Perhaps the offer was the insult—the courtesy of showing a white man how to handle his own business, particularly when that business was misdirection. An opportunity to profit in money, and also, in the currency of reputation. Campbells towed your car in. I’m sure sorry about your bill, but you know how they do. An accusation turned to pocket lining for Fitzhugh Auto, and placing us squarely between a white man and some coin. Maybe that was the reason he reacted the way he did, or maybe it was some other thing. “Why?” is hardly a question worth asking because it can never be answered to the satisfaction of those of us just wanting the thumb off the scale and the boot off our back.
The light mist outside had been enough to allow the sun to go down in secret—day slipped into night sometime between Bea having her first sweets and when the phone rang again. This time, with New Jessup’s eyes and ears whispering from the other side of the woods. The babies were finally asleep, and we were all settled in front of the television in the family room. Meantime, the cook from Julie’s called his friend who called his friend who called her friend who called the Morris boys, who called us up and told Raymond and Pop and Percy that Chase Fitzhugh was riling up some men at the bar to come over with gas cans and matches to show us how to handle wreckers. Floorboards rumbled underneath men’s heavy feet traveling from the gun case to the front door—three separate freight trains strapping rifles on backs, knives on ankles, tucking shotguns under arms, pouring extra ammunition into pockets, giving directions to each other, and ordering me and Dot to stay home. Then, the Studebaker came to life and disappeared through the pines.
After that? Nothing. Driving off, they took all the sound away. Nothing filled my ears, filled the room, filled my house, big and wide and without north, south, east, or west. Only now, a direction beckoned me. I walked past the babies, asleep in their playpen; past Pop’s armchair with his blanket lain askew; past the sewing machine and the basket full of mending, and straight to the still-open gun case. My hand skipped over the little CZ I used for rabbit, and wrapped around the smooth, mahogany wood grip of my Winchester. Used only to hunt deer until then, it would put a hole right in Chase Fitzhugh’s eye.
Eight months along, Dot placed herself between me and the front door, refusing to budge when I told her to stay and watch the babies.

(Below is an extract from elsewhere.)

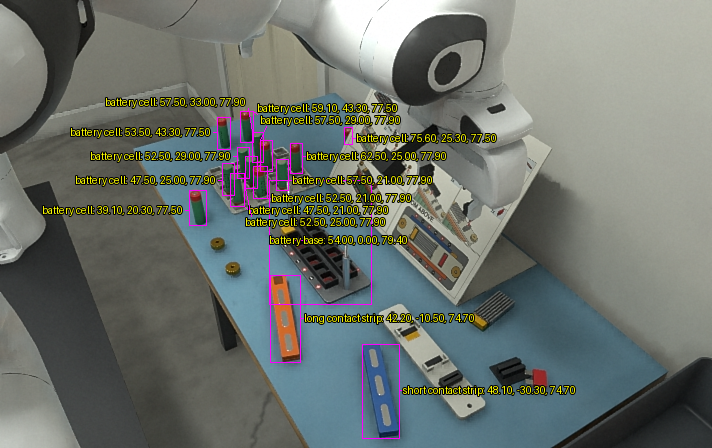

“Alice, listen to me. There’s a whole mess of New Jessup men on the way who can handle this. You and me need to stay put and take care of home. Don’t leave me here by myself.” Her plea was dusky, demanding, and a little bit scared, and it split me in half as I was filling my mind for how to get Chase in my crosshairs. It was already dark, but even in the daylight, a straight-shot bullet from our front porch would have to travel through pine forest, across a field of hydrangeas, past a mess of azaleas, on off through the cornfield, over top of an acre of thick and thin grass, through Pop’s yard, and down the driveway to find its targets at the wreckers. At that distance, I needed a missile, not a bullet. Miss Catherine’s garden was full of shadows and my best way to get close. The light from the home house and shop would blind them to my presence in the corn. I had the cover of night and, above the mist, my folks in the stars.
But Dot’s dusky plea was right—we needed to stay together.
“Listen to me,” I told her. She was shaking her head already. “Listen. We gonna put some brandy on the babies’ gums to keep them asleep, strap them to us, and go into the garden.” Her mouth and eyes turned to disbelieving Os.